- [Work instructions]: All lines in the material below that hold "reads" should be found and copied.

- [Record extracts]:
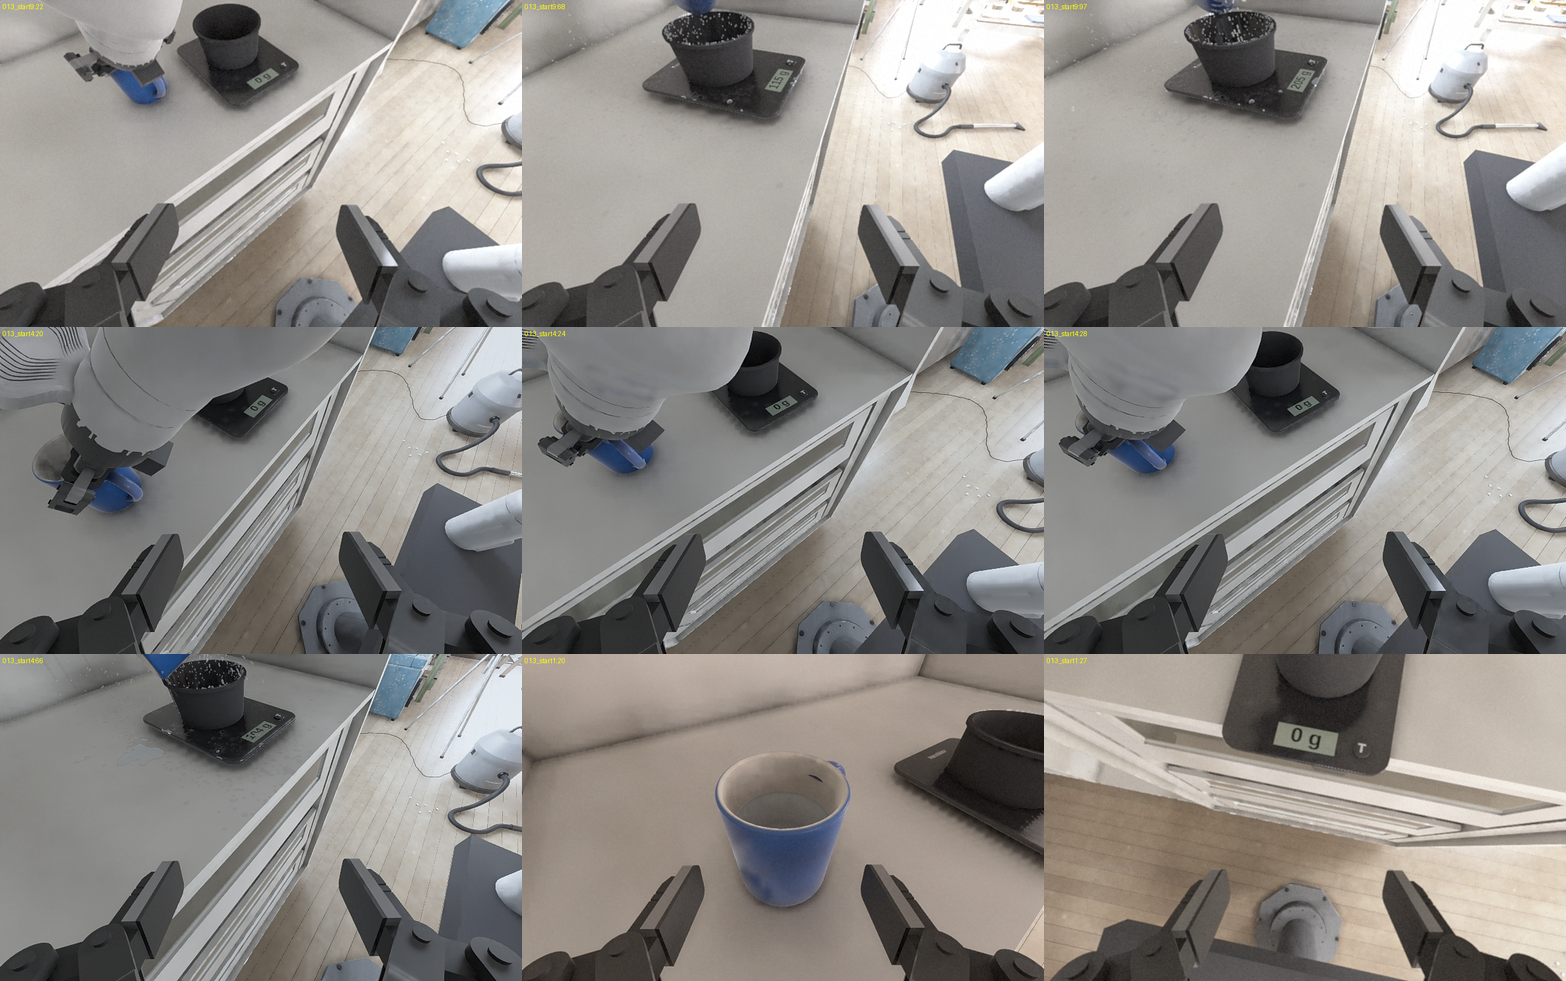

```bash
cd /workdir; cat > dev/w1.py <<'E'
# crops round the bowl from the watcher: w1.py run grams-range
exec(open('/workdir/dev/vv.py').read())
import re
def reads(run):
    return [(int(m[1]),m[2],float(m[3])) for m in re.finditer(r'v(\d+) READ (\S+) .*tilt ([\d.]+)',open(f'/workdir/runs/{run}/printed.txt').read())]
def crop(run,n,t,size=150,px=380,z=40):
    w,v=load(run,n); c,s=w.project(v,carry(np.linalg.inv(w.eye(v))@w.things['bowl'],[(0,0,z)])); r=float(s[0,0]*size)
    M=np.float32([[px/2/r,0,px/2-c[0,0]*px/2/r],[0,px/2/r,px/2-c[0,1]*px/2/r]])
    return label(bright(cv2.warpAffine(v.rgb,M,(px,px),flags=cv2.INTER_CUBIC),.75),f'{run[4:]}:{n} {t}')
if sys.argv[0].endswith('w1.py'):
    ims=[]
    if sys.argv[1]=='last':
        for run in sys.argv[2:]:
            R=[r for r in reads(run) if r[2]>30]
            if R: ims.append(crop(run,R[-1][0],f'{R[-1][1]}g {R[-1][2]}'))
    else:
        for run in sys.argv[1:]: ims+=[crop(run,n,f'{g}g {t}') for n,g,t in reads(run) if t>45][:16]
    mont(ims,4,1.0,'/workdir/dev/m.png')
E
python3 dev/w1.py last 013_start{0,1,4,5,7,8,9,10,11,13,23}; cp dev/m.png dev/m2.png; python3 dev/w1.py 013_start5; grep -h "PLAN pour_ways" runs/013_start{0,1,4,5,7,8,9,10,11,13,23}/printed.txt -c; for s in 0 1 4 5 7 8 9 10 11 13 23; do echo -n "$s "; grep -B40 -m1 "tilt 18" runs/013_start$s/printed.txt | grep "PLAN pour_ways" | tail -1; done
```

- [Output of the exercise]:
def reads(run):
            R=[r for r in reads(run) if r[2]>30]
        for run in sys.argv[1:]: ims+=[crop(run,n,f'{g}g {t}') for n,g,t in reads(run) if t>45][:16]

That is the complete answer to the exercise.